Der Schmerz kommt unerwartet, zieht sich wie ein glühend heißes Inferno durch meinen Kopf, versucht, die Stimmen zu überlagern und verliert.
Der schrille Ton in meinem Kopf steigert sich ins Unerträgliche, übertönt die Stimmen, aber sie sind nicht weg, machen nur Pause, werden wiederkommen. Ich weiß es. Wild gestikulierend schlage ich um mich, möchte mich befreien. Meine Beine versagen.
„Herr Schnabel, um Gottes Willen, was ist mit Ihnen. Ich hole Hilfe. Warten Sie.“
Erschöpft sitze ich auf dem ölverschmierten Boden und starre in Tonis entsetztes Gesicht. Er hockt neben mir, springt auf und will die Halle auf der Suche nach Hilfe verlassen.
„Nein, warte, bleib hier. Ich brauche keine Hilfe. Wird gleich wieder,“ halte ich ihn im Befehlston zurück. Sofort steht er wieder neben mir, fasst mein Handgelenk und will mich zum Stand in die Höhe ziehen. Ich schlage mit der freien Hand auf seinen Arm. Sichtlich verstört lässt er mein Handgelenk los und weicht zurück. Ich taxiere ihn misstrauisch. Das Hetzgeschrei meiner Stimmen ist schon lange verstummt, die Sätze hallen jedoch nach. Die Anschuldigungen passen nicht zu den Erfahrungen, die ich mit Toni gemacht habe. Ich versuche, beides in Einklang zu bringen. Es gelingt mir nicht.
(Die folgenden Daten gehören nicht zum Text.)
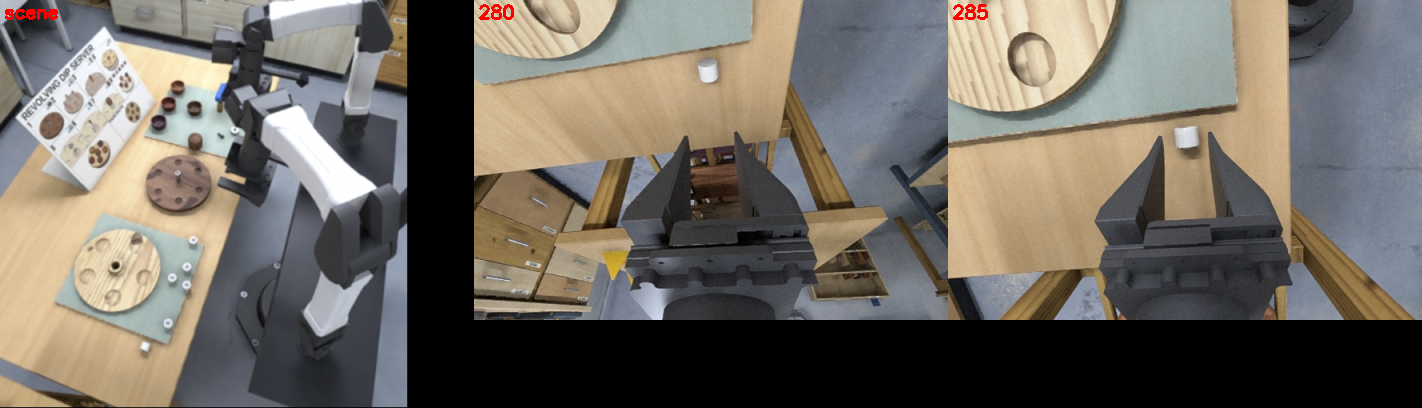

Vorsichtig betaste ich meinen Kopf. Er fühlt sich hohl, ausgebrannt, aber wieder halbwegs schmerzfrei an. Umständlich stemme ich mich auf die Beine. Mein rechter Fuß schmerzt. Wahrscheinlich habe ich mich leicht verletzt, als ich mich auf den Boden geworfen habe. Mit schleppenden Schritten nähere ich mich dem Ausgang. Toni geht neben mir, achtet aber darauf, einen gebührenden Abstand einzuhalten. Sein Gesicht spiegelt Unsicherheit wider. Ich weiß nicht mehr, was ich von ihm halten soll.
Abwartend stehe ich im Empfangsbereich. Es ist mir unangenehm, dass ich meinem Mitarbeiter so ein Schauspiel geboten habe. Aber auch Toni ist peinlich berührt, weiß nicht, wie er sich mir gegenüber verhalten soll. Karla ist immer noch nicht aufgetaucht. Auch Sven ist wie vom Erdboden verschluckt. Mit steifen Bewegungen nähert sich Toni Karlas Tisch, sucht umständlich nach einem Stift und unterschreibt sein Arbeitsprotokoll. Ich beobachte ihn, wie er seinen Rücken krümmt, den Stift mit verkrampfter Hand über das Papier hetzt. Es ist deutlich zu spüren, dass er schnell weg möchte, weg aus diesem Raum, weg von meiner Nähe. Ich kann es ihm nicht verübeln. Oder hat er mich bewusst zu meinem Anfall getrieben? Wodurch? Angestrengt lauschend warte ich auf eine Antwort, aber die Stimmen in meinem Kopf schweigen. Toni hat sich wieder umgedreht, vermeidet es krampfhaft, mir in die Augen zu sehen. Warum geht er nicht endlich?
„Du kannst für heute Schluss machen, Toni,“ bringe ich mühsam die erlösenden Worte hervor. Dankbar schaut er mir nun doch ins Gesicht und ringt sich ein zaghaftes Lächeln ab.
„Ja, danke Chef. Und morgen dann alles beim Alten?“
„Was?“, fahre ich ihn gereizt an.
„Ich meine, morgen nur die eine angemeldete Inspektion. Oder ist noch ein Wagen dazugekommen?“
„Wir werden sehen.“ Wie konnte ich seine Frage nur auf meine körperliche Verfassung beziehen?
„Ja dann.“ Mit eiligen Schritten, fast laufend, stürmt Toni aus dem Gebäude. Nachdenklich schaue ich ihm hinterher.